Note that opportunity cost arises when the economy is on the PPC (or more realistically, somewhere close to the
PPC). If the economy is at a point inside the curve, it can increase production of both goods with no sacrifice, hence
no opportunity cost, simply by making better use of its resources: reducing unemployment or increasing productive
efficiency.
• Capital goods are man-made products used by a business
to produce consumer or other capital goods. 
• Consumer goods are products used by consumers.
Capital goods include items like buildings, machinery, and tools
Examples of consumer goods include food, appliances, clothing,
and automobiles.
Absolute advantage v/s comparative advantage
• Absolute advantage refers to the ability of one country to produce a good using fewer resources than another
country. Putting it differently, a country has an absolute advantage in a good if with the same quantity of
resources it can produce more of the good than another country.

According to the theory of absolute advantage,


if countries specialise in and export the good
in which they have an absolute advantage (can
produce with fewer resources), the result is increased
production and consumption in each country.
Comparative advantage refers to the situation where one country has a lower opportunity cost (relative cost) in
the production of a good than another country

Coffee Robots Opportunity cost (Coffee) Opportunity cost (Robots)


Coffenia 8 4 4 units of robot = 1 8 units of coffee = 2
8 units of coffee 2 4 units of robots
Robotia 3 6 6 units of robots = 2 3 units of coffee = 1
3 units of coffee 6 units of robots 2

Coffenia has a lower opportunity cost in producing coffee and Robotia has a lower opportunity cost in producting robots.
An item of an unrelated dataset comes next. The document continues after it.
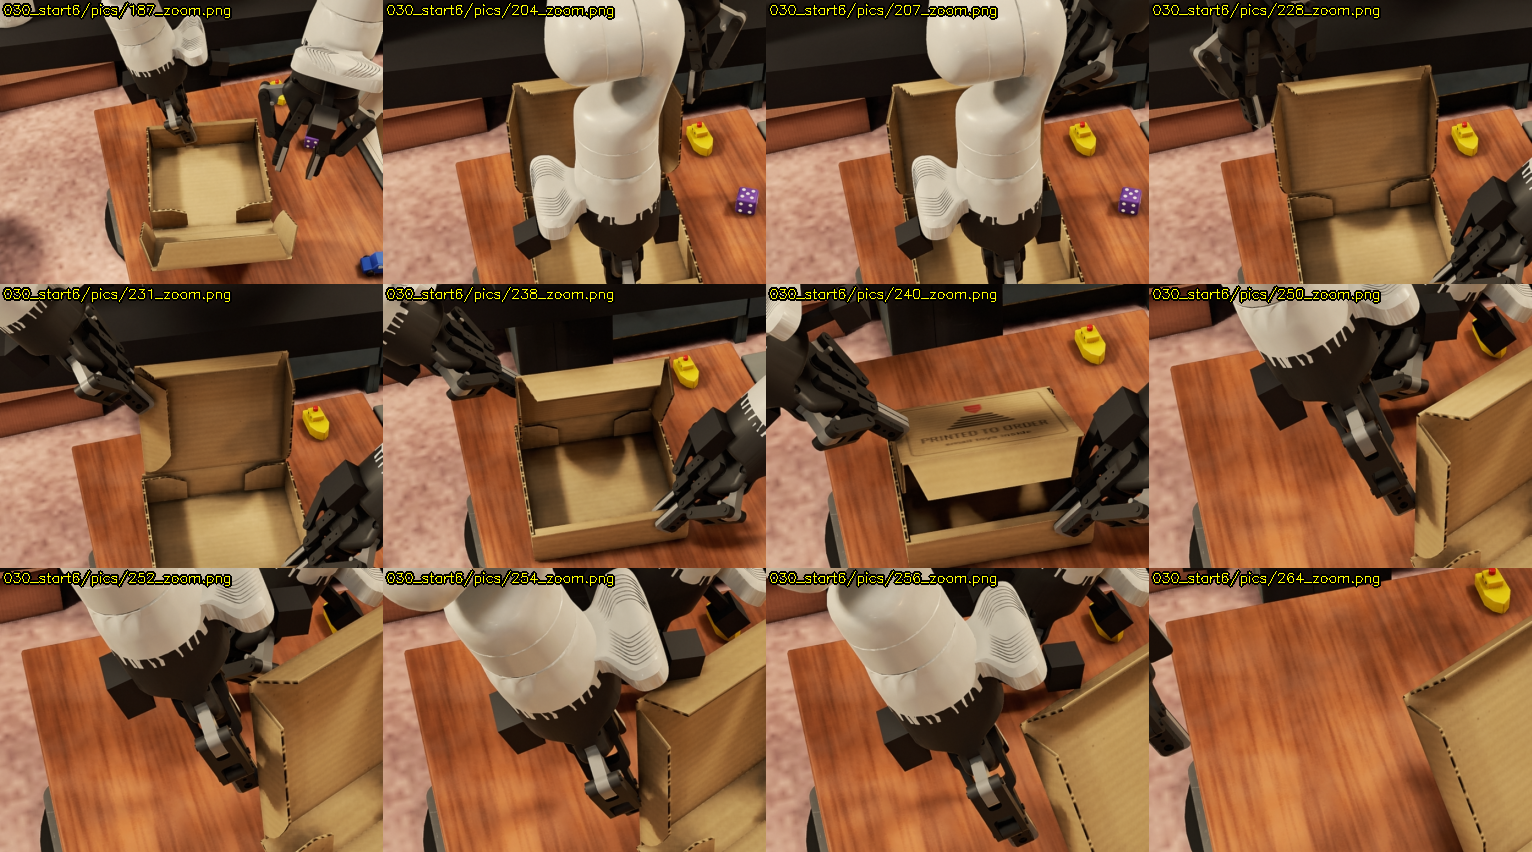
Therefore, Coffenia has a comparative advantage in cotton production, while Robotia has comparative advantage in
robots.

A country has a comparative advantage in the production of the good that has a lower opportunity cost

According to the theory (or law) of comparative advantage, as long as opportunity costs in two (or more) countries
differ, it is possible for all countries to gain from specialisation and trade according to their comparative advantage.

Review time
1 Which of the following are positive statements and which are normative?
• (a) It is raining today.
• (b) It is too humid today.
• (c) Economics is a study of choices.
• (d) Economics should be concerned with how to reduce poverty.
• (e) If household saving increases, ceteris paribus, there will be a fall in household spending.
• (f) Households save too little of their income.
• Suppose a firm can produce either 5,000 units of consumer goods plus 4,000 units of producer goods or 6,000
units of consumer goods plus 3,000 units of producer goods. Explain the opportunity cost of producing the
extra 1,000 units of consumer goods. [2 marks]

• Solution
• The firm gains 1,000 units of consumer goods (from 5,000 to 6,000) at the opportunity cost of 1,000 units of
producer goods (from 4,000 to 3,000).